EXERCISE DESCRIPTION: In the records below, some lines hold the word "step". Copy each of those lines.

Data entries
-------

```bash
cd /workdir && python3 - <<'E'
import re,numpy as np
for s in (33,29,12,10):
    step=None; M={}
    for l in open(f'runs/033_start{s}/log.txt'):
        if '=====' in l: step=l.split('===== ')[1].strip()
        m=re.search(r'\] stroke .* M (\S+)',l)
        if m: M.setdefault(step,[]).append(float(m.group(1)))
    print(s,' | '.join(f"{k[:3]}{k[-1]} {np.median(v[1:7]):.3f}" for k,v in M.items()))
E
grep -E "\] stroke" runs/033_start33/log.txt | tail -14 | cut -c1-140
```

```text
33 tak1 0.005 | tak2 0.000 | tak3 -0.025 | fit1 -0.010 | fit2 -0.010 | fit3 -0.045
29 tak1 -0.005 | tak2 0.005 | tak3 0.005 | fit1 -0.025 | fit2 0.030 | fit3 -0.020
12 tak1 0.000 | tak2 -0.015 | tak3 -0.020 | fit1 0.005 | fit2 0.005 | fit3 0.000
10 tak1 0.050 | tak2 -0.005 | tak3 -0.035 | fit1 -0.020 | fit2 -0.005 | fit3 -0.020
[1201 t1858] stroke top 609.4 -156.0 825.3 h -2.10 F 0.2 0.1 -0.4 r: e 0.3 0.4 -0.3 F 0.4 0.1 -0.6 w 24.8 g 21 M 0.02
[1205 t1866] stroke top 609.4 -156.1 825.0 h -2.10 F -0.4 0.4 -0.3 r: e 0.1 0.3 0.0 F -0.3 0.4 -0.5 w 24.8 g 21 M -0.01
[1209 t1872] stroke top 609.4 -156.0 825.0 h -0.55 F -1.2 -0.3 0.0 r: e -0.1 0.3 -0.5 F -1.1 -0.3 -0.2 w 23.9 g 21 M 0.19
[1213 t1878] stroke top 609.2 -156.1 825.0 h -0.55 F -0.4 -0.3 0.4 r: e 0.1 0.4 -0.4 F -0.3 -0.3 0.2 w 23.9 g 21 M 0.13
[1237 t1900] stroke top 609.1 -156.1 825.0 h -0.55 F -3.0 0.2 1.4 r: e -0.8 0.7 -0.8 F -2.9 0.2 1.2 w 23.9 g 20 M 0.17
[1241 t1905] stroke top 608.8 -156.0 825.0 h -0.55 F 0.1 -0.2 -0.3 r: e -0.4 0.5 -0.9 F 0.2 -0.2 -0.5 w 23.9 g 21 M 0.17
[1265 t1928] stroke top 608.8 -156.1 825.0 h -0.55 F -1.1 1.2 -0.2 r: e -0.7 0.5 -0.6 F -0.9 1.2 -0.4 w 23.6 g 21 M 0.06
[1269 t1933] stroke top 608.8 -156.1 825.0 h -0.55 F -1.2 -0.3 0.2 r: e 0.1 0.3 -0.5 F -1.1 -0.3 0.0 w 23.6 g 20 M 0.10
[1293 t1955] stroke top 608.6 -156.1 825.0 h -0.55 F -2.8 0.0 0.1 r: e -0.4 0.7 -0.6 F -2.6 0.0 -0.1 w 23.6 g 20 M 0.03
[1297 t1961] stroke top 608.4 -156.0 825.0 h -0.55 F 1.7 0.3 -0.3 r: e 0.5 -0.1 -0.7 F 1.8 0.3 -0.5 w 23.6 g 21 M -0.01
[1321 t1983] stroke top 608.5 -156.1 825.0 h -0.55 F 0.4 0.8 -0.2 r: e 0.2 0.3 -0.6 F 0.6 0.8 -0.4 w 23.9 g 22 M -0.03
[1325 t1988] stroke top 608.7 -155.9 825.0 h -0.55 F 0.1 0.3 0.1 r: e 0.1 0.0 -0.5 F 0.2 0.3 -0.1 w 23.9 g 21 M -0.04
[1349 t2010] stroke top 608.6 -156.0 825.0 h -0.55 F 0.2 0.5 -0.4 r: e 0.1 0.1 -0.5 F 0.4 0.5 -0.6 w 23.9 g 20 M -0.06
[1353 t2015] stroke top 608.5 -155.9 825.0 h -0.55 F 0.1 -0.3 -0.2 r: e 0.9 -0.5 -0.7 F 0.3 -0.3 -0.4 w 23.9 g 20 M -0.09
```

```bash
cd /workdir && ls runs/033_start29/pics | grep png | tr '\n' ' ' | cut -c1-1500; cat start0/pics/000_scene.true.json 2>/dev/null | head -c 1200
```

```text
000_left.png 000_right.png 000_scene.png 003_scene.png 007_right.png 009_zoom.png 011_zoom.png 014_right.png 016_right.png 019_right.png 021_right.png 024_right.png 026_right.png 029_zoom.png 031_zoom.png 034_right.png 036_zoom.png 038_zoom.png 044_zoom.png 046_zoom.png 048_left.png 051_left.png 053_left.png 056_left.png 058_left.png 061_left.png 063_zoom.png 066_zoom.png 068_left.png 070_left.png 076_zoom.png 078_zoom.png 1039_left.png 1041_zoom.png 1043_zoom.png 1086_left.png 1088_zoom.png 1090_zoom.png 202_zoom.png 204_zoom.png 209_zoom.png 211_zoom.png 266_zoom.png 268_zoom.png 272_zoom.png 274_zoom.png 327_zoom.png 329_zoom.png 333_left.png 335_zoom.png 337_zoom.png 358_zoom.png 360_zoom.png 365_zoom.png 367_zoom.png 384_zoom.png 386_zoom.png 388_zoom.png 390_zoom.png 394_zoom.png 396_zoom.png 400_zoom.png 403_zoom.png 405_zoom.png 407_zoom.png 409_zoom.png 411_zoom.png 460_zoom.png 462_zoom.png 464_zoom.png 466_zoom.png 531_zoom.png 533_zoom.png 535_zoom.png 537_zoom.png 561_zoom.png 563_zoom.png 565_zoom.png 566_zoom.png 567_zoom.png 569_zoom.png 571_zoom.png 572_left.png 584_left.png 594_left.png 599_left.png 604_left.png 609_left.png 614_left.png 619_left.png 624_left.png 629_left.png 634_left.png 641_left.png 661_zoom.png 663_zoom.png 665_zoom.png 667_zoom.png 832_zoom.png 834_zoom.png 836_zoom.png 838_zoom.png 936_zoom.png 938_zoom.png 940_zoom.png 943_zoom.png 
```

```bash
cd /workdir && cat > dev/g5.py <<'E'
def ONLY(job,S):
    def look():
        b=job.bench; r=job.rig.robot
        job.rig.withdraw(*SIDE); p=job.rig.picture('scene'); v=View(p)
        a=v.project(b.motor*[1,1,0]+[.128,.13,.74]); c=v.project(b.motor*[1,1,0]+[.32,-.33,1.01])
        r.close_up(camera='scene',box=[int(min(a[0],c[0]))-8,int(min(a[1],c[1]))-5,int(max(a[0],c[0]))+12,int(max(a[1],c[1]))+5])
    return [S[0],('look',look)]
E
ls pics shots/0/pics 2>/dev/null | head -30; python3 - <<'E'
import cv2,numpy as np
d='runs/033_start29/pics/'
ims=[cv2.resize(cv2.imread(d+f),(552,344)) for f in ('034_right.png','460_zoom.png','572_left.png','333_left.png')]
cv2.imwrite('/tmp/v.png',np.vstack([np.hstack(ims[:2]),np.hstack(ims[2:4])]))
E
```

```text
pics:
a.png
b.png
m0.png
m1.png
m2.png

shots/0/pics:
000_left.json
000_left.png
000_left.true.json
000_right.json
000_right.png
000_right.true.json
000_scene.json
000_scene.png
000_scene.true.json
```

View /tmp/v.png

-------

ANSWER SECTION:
    step=None; M={}
        if '=====' in l: step=l.split('===== ')[1].strip()
        if m: M.setdefault(step,[]).append(float(m.group(1)))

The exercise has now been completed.